Chronique de l’Ailleurs n°33 – LA VITALITÉ DE BOMBAY
- septembre 15, 2017
- by
- Mathilde Vermer
La ville est tentaculaire, encombrée, pressée. Du petit matin au coucher, un flot ininterrompu de voitures, de bus, de camions : les artères qui la quadrillent débordent. A l’abri de la chaleur et du bruit, dans la fraîcheur d’un taxi, je regarde le paysage urbain qui defile.
Alternance de hautes tours et de cahutes en tôle ondulée. Bombay a changé, Bombay chaque jour change. La cité incarne cette Inde moderne, chaotique et pleine d’énergie, qui fourmille, qui pétille, impatiente de goûter à toutes les opportunités ouvertes par les nouvelles technologies et par cette économie bouillonnante. En même temps, Bombay continue à être un lieu où les inégalités sont brutales, où les plus vulnérables sont broyés par la difficulté du quotidien.

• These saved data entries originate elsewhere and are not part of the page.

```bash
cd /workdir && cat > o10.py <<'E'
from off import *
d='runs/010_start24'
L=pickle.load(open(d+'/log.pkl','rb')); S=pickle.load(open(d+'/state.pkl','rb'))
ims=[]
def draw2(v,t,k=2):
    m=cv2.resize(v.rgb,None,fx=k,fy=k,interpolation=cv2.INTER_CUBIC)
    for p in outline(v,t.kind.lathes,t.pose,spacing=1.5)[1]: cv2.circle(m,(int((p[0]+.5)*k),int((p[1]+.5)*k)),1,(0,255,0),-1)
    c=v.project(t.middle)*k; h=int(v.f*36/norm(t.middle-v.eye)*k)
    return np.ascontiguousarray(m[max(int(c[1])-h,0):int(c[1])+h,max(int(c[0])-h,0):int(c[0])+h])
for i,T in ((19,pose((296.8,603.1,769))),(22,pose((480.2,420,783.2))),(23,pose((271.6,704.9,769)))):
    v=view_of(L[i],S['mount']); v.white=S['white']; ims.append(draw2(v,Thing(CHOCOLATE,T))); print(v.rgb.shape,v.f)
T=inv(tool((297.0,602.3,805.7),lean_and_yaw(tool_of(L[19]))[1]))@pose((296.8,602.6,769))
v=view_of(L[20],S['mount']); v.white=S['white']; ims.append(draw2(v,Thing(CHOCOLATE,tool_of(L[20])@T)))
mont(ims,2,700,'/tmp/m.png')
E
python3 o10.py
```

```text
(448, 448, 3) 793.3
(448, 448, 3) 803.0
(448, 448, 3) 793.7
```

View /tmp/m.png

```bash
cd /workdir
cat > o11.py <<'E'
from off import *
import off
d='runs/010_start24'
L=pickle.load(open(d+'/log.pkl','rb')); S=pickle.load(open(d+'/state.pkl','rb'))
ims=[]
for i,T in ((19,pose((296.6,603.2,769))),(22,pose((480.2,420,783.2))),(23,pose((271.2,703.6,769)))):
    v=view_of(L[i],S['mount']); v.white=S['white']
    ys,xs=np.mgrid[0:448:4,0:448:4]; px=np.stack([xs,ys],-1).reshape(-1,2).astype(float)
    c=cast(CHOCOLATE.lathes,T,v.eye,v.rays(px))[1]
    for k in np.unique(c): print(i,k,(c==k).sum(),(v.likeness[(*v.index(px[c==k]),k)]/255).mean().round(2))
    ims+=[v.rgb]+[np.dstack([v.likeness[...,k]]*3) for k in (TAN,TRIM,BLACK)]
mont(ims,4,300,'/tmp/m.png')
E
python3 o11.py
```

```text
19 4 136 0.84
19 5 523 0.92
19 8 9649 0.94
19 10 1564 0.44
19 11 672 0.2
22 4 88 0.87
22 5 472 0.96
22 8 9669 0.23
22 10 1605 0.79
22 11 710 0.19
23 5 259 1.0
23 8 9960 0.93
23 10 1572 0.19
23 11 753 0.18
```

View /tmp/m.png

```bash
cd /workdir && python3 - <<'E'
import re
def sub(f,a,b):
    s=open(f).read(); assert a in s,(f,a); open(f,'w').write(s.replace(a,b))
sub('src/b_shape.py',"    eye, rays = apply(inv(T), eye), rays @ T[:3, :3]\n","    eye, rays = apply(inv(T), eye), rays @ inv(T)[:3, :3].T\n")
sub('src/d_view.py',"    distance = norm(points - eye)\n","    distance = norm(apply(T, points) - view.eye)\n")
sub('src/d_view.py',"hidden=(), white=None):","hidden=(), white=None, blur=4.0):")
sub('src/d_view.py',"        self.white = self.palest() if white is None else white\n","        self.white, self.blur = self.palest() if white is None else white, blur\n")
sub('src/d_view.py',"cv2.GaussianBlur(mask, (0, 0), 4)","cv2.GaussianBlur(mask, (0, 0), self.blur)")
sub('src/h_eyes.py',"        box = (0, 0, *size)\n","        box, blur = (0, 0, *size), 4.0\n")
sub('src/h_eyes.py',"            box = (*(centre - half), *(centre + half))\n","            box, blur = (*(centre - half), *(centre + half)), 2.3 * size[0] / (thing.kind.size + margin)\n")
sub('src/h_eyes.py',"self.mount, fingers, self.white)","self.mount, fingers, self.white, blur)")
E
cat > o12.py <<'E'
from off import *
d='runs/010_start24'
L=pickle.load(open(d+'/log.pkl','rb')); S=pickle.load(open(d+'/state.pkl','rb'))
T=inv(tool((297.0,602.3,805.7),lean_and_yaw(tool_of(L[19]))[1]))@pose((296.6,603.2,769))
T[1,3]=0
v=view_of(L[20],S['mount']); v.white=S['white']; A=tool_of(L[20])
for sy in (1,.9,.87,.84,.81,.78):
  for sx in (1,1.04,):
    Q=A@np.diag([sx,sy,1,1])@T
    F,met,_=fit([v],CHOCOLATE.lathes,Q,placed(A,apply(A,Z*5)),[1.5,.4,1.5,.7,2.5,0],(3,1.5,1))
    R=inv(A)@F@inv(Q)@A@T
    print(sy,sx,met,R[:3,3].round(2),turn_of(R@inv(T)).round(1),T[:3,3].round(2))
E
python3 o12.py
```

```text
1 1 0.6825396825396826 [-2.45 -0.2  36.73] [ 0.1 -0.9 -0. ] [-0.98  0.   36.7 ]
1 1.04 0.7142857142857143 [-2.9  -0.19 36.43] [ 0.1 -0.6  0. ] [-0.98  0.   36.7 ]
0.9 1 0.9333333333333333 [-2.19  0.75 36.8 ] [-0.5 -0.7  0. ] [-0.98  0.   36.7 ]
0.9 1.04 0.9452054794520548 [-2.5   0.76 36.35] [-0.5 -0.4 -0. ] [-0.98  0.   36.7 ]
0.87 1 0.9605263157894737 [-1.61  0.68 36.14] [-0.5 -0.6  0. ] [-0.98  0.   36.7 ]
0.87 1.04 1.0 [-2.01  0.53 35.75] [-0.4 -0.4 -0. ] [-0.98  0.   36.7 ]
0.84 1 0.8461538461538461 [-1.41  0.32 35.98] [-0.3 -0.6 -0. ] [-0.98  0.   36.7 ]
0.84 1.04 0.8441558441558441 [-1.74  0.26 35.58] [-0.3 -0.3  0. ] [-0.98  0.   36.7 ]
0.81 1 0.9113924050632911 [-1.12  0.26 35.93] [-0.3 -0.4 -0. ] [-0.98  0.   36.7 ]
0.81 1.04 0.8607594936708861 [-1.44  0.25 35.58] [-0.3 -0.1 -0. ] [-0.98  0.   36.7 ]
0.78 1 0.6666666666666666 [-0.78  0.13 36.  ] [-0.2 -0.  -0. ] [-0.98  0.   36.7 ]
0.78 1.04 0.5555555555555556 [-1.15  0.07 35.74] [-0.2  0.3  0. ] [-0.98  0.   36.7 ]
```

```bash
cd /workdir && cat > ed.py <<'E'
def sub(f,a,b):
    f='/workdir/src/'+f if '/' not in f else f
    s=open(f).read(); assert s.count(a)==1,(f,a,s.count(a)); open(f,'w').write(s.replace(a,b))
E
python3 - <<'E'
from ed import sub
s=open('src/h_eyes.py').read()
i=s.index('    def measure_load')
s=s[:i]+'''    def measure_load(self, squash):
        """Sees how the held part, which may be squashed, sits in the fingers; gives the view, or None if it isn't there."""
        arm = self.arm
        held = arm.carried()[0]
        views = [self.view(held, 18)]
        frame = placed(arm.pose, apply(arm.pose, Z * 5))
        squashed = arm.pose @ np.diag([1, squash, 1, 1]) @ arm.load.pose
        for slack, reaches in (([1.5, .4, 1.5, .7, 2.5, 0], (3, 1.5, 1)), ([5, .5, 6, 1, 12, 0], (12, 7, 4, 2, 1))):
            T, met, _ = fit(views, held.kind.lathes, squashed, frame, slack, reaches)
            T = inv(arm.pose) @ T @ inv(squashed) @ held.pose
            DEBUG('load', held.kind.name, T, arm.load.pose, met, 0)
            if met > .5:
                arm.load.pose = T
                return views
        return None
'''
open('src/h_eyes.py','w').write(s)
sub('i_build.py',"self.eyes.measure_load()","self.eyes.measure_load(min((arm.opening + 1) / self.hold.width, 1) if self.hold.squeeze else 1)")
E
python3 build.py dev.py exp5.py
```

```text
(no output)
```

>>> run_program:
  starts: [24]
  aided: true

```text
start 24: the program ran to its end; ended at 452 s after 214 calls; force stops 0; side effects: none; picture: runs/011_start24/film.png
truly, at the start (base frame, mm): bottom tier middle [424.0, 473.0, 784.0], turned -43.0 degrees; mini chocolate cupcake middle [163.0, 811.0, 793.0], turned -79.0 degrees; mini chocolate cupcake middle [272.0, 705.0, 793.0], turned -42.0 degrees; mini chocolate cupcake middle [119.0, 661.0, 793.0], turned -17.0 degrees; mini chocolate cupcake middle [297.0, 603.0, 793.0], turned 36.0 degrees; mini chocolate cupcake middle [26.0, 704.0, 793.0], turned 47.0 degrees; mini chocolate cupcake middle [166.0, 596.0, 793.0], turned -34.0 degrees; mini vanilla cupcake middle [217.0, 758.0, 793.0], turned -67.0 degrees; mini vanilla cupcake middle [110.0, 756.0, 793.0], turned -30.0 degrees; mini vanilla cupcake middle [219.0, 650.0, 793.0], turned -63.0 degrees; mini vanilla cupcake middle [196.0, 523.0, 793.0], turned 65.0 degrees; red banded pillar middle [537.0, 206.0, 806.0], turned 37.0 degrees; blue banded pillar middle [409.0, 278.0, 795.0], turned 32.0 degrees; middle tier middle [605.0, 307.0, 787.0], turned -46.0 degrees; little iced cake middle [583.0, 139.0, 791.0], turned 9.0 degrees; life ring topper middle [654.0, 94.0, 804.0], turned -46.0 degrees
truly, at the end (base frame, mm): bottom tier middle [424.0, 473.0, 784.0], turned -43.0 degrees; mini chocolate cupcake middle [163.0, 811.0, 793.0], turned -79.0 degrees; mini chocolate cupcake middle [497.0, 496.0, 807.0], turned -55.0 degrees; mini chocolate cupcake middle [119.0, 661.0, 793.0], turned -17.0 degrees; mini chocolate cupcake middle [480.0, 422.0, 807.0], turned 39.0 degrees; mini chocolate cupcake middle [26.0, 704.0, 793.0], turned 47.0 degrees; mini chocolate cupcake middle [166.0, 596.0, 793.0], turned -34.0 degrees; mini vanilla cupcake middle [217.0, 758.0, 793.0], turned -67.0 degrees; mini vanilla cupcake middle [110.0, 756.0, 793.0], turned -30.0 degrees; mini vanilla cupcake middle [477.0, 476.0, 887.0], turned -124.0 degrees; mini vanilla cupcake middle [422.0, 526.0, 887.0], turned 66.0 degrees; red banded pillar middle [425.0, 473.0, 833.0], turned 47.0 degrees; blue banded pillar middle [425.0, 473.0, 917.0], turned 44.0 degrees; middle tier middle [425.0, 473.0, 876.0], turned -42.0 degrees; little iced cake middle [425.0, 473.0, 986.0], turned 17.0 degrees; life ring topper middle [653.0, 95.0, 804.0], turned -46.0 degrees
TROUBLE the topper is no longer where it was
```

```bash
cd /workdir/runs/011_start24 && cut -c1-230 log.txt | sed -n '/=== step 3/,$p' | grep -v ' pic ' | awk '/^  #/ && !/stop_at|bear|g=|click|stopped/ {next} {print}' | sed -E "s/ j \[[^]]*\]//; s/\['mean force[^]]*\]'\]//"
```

Une affiche arrête mon regard. Une pub pour un hôpital, qui propose des traitements contre l’infertilité. C’est la troisième que je vois en quelques kilomètres : différents établissements hospitaliers mais toujours la même photo d’un couple qui entoure un nourrisson. Et un slogan qui évoque le bonheur de former une famille. Je repense à ma conversation de la veille, avec mon amie Aparna, passionnée par son job, une conversation sur le désir d’enfant, sur le recul de l’âge des femmes pour le premier bébé, sur le succès actuel, en Inde, des techniques médicalisées d’accompagnement vers la maternité.
Il y a deux jours, j’étais dans un village à 100 km au sud. Je devais rencontrer plusieurs villageois, les interroger sur les problèmes d’eau, me renseigner auprès des jeunes femmes sur leurs nouvelles activités génératrices de revenus. Or, en arrivant, on nous fait rentrer dans une maison. La veille, un petit garçon est né. Les femmes de la famille ont noué des fleurs dans leur cheveux pour célébrer cette naissance. Il y a de la joie et de la fierté dans l’air.
Après cela, je n’avais d’yeux que pour les enfants. A l’école, j’ai épié les mimiques timides et les rires malicieux, jetant à peine un coup d’œil sur les cartes accrochées aux murs, les livres enfermés dans les armoires, les tableaux avec les mots en Anglais et en Hindi. Dans la rue, j’observais les plus petits, occupés à jouer, à manger, à tirer sur le sari de leur mère.
Mon vol est ce soir. Je rentre après deux mois intenses de périple indien. Je rentre avec ces dernières images en tête, qui symbolisent ce mouvement vers la vie que je sens très fort dans ce pays, cette vitalité ardente qui me fait un bien fou.